The judgment should be affirmed.


ALLEN, J., also delivered an opinion for affirmance, differing from the preceding in no material respect except that upon the question of the validity of the certificate, notwithstanding its execution by the cashier only, the learned judge expressed himself as follows:


The first objection taken in this case is, that the plaintiff recovered upon the certificate as a contract, and that it is not a contract obligatory on the defendant.

It is conceded that the defendant is a corporation created by virtue of the general banking law of 1838 ( ch. 260, § 7), and the defendant contends that the certificate is not its contract, inasmuch as it is not executed by the banking corporation or association. The 21st section of the act referred to declares that " contracts made by any association, and all notes and bills by them issued and put in circulation as money, shall be signed by the president or vice-president and cashier thereof." The certificate here was signed by no other officer than the cashier, and the defendant's counsel insists that no recovery can, therefore, be had upon it in the hands of an innocent holder for value paid.

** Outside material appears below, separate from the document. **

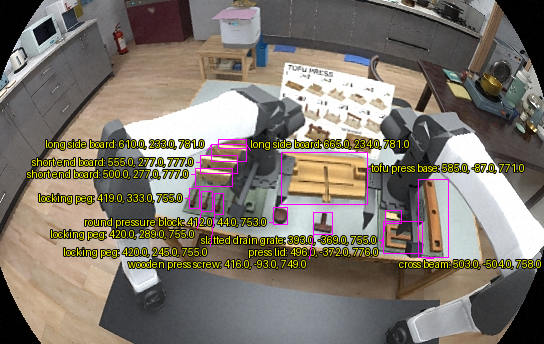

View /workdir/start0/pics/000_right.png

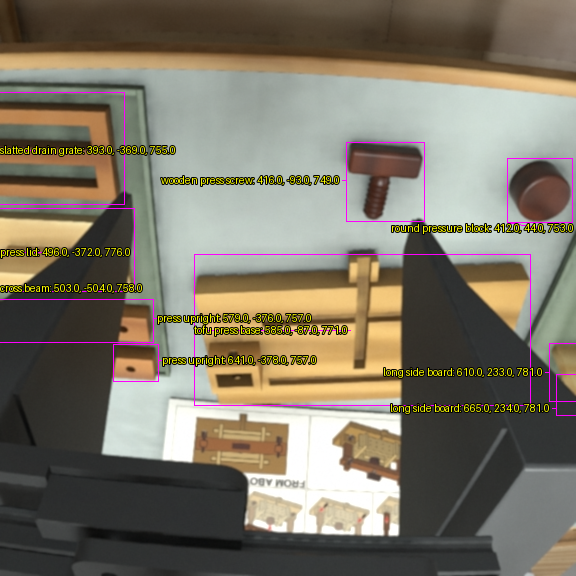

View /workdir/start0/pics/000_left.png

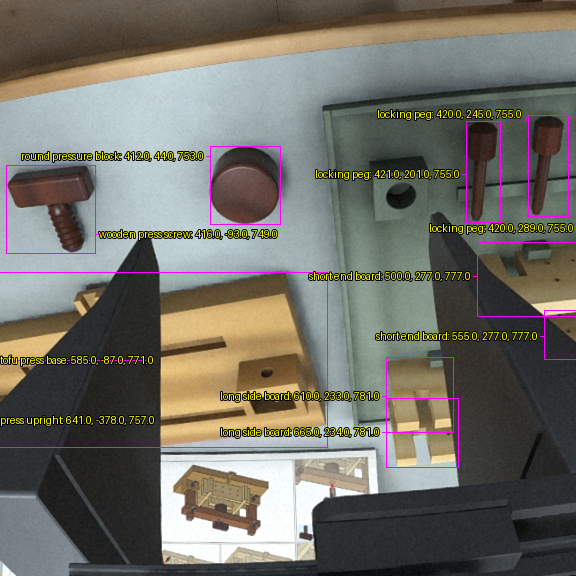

There can be no doubt of the correctness of the general position assumed by the counsel, that a corporation or association, created by the statute, derives all its power from the act creating it, and that where its mode of action is prescribed, this mode must be strictly complied with by its officers and agents to render contracts obligatory upon it. The authorities are abundant to this point, and need no particular comment. ( Beatty v. Marine Insurance Company, 2 John., 108; Hosack v. College of Physicians, 5 Wend., 547, 552; People v. Utica Insurance Company, 15 John., 358; Ang. Ames on Corp., 278, 279; 2 Kent Com., 177; Head v. Providence Insurance Company, 2 Cranch, 127, 166-169; Bank of United States v. Dandridge, 12 Wheat., 64; Bank of Augusta v. Earle, 13 Peters, 519; McCullough v. Moss, 5 Denio, 567.) But this rule is subject to certain qualifications and exceptions, some of which will be hereafter noticed, so far as they are applicable to the present case.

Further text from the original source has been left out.